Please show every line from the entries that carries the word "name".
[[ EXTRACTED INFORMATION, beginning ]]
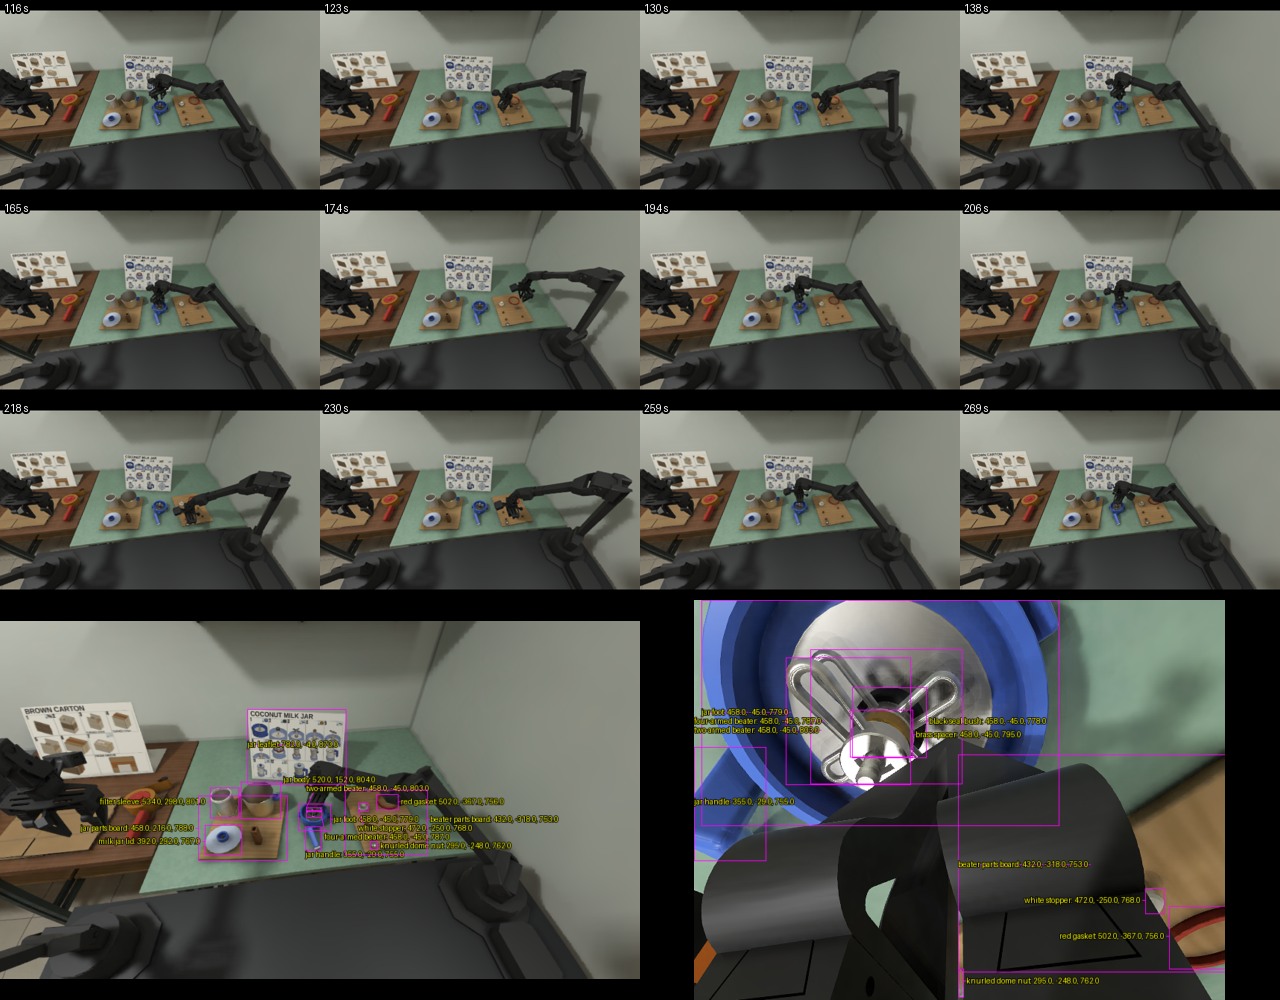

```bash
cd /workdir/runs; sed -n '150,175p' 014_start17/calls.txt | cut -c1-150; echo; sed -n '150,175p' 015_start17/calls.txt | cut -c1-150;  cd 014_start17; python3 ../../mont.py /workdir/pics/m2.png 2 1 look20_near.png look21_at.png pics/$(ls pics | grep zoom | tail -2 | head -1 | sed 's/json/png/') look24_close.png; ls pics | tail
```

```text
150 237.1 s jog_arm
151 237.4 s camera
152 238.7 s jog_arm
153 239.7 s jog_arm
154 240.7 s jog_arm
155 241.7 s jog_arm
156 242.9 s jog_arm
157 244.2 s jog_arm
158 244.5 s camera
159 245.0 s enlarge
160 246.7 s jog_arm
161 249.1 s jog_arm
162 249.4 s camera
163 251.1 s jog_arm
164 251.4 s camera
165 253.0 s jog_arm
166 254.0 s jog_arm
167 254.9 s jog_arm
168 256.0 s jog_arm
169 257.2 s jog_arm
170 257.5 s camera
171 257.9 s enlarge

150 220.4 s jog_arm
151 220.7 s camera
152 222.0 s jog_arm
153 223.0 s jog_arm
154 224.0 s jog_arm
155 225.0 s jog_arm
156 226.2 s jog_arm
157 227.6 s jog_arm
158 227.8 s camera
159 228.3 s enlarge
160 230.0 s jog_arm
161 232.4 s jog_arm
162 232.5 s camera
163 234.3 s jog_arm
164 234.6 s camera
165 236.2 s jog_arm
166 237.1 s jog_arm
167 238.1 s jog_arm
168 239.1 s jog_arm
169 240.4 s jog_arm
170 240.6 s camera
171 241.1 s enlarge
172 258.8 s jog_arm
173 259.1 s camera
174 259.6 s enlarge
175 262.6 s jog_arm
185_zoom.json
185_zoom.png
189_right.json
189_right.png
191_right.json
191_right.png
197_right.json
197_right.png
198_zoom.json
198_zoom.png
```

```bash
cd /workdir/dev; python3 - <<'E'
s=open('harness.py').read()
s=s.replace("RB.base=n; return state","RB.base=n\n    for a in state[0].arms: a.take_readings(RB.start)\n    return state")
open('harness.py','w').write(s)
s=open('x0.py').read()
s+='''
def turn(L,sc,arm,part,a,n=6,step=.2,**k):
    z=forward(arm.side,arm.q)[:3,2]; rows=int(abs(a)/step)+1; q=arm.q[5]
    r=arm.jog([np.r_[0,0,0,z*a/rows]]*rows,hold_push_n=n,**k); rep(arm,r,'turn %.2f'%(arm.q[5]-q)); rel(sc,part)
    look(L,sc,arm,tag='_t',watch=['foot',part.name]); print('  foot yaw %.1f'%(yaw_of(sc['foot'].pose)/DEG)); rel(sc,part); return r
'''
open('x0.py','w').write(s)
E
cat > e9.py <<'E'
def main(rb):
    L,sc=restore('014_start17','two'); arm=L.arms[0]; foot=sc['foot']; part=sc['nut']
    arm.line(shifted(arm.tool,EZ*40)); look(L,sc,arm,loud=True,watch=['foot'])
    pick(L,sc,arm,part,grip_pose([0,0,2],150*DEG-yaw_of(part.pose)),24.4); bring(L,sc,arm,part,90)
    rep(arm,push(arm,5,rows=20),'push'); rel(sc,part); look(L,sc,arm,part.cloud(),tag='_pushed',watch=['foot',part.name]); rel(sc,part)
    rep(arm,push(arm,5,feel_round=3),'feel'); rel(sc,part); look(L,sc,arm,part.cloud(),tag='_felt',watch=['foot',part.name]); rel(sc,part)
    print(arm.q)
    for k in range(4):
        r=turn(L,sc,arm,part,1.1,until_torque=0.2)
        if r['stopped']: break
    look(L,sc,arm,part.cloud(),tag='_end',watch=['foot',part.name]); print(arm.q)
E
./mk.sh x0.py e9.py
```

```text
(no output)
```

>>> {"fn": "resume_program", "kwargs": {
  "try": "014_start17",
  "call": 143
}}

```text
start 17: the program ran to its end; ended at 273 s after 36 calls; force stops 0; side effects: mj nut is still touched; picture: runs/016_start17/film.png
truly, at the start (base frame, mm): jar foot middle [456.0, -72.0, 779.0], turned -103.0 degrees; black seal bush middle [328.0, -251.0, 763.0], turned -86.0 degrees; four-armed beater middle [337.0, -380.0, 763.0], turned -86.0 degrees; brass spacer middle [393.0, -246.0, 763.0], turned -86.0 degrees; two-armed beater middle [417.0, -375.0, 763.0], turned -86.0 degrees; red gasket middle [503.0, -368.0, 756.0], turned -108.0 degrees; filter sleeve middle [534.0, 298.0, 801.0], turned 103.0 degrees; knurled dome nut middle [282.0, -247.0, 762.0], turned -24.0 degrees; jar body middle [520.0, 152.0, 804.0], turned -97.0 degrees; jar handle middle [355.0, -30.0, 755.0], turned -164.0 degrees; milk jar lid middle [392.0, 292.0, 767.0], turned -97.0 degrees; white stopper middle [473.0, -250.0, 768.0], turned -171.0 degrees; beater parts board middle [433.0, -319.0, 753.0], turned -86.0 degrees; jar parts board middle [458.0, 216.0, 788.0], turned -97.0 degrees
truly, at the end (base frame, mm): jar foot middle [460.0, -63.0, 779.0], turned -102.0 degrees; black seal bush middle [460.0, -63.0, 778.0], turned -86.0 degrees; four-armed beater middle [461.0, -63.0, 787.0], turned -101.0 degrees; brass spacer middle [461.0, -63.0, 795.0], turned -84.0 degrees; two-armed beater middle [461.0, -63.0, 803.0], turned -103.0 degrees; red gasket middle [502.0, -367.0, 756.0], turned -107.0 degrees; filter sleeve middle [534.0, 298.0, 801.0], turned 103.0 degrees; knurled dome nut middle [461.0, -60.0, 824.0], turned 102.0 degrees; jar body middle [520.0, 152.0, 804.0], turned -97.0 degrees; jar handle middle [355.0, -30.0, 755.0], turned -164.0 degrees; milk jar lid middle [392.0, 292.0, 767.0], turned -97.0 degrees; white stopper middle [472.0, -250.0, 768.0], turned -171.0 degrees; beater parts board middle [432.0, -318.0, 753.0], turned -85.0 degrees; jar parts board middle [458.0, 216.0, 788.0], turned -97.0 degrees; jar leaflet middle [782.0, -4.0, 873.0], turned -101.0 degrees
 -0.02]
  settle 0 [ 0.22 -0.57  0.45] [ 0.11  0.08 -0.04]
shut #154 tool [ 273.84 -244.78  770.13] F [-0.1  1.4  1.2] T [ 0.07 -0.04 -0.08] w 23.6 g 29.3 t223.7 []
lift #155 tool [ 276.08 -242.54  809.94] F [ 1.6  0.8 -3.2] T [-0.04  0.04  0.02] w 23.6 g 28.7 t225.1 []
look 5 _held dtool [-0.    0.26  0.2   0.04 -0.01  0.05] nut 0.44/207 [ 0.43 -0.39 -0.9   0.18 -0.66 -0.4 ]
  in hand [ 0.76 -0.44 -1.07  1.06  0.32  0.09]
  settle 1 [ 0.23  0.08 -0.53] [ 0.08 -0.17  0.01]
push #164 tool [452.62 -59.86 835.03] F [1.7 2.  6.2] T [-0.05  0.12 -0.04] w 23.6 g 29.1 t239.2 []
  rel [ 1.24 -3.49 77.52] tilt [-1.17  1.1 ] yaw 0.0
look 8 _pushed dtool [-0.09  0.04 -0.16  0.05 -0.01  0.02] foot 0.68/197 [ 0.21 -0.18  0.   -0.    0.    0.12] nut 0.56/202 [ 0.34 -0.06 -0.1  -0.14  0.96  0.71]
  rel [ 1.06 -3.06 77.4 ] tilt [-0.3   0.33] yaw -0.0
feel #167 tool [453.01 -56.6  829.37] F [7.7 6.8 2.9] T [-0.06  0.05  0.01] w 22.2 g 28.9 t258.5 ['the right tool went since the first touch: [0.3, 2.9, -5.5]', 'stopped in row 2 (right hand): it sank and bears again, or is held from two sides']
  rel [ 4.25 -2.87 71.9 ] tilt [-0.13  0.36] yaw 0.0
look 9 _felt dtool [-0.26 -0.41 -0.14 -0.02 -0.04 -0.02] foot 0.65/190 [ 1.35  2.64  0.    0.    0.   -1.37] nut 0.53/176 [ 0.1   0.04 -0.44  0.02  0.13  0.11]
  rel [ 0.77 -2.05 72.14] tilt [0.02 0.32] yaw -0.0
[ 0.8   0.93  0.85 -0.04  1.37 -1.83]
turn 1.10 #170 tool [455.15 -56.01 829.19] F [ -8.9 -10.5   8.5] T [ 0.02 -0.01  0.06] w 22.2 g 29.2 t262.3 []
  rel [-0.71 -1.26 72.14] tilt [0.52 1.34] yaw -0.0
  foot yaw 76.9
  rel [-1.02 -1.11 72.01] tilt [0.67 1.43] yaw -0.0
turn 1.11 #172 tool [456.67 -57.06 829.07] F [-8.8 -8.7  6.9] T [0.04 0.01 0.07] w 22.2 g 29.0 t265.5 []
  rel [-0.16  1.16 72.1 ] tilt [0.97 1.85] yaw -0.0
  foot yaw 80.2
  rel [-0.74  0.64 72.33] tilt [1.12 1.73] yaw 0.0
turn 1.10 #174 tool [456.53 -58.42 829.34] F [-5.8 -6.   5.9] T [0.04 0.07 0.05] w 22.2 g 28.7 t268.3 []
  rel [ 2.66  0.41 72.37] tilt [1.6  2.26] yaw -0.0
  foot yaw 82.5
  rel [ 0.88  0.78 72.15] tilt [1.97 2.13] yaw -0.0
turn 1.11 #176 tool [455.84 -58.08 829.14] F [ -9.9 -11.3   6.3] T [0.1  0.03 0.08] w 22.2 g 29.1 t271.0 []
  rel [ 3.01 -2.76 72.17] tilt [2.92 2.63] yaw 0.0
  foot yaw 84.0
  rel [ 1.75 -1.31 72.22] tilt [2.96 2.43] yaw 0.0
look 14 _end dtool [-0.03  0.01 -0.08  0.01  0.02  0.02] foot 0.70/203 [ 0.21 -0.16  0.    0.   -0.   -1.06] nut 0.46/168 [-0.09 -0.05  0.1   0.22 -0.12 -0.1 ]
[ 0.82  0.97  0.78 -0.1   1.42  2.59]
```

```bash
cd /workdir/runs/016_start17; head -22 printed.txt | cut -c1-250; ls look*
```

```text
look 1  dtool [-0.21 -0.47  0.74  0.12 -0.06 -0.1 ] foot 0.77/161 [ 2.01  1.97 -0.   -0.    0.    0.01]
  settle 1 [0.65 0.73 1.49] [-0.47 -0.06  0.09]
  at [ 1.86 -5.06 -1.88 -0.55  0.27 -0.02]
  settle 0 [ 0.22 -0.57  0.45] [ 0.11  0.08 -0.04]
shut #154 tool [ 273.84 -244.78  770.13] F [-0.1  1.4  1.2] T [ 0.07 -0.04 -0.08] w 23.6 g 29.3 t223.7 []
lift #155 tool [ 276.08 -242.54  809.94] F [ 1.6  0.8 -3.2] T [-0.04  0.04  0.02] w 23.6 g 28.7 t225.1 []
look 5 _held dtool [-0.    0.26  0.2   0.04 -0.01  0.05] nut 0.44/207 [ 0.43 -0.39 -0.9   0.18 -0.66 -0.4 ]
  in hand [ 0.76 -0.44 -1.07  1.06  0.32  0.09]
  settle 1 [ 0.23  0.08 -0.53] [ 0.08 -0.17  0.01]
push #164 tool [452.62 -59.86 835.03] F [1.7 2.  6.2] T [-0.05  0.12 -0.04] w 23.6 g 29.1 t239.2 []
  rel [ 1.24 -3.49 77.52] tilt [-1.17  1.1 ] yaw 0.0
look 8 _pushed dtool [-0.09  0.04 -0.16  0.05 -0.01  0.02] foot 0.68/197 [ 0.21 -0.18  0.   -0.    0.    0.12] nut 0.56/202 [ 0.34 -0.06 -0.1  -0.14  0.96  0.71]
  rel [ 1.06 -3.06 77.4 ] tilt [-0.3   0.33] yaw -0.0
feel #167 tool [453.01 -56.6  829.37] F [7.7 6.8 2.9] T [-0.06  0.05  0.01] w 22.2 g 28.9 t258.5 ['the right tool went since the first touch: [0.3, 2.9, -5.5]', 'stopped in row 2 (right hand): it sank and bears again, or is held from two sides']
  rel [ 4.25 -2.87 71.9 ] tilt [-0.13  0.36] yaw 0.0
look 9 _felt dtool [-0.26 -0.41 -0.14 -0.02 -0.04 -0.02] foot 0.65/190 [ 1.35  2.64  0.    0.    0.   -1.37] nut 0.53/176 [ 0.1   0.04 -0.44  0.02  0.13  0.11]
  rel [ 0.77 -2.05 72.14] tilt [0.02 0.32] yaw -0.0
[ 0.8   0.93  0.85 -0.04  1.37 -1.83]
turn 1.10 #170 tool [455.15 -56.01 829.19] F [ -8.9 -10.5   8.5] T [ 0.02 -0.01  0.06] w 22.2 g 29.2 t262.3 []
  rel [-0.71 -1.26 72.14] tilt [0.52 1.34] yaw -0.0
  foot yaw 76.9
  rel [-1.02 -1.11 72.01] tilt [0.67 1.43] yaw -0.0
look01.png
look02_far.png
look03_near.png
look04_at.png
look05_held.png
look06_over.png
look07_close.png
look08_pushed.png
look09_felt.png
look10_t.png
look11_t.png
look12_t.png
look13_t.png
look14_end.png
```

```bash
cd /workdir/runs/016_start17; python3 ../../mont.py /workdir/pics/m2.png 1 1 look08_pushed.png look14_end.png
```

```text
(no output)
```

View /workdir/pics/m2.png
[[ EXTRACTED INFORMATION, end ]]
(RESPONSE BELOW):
    look(L,sc,arm,tag='_t',watch=['foot',part.name]); print('  foot yaw %.1f'%(yaw_of(sc['foot'].pose)/DEG)); rel(sc,part); return r
    rep(arm,push(arm,5,rows=20),'push'); rel(sc,part); look(L,sc,arm,part.cloud(),tag='_pushed',watch=['foot',part.name]); rel(sc,part)
    rep(arm,push(arm,5,feel_round=3),'feel'); rel(sc,part); look(L,sc,arm,part.cloud(),tag='_felt',watch=['foot',part.name]); rel(sc,part)
    look(L,sc,arm,part.cloud(),tag='_end',watch=['foot',part.name]); print(arm.q)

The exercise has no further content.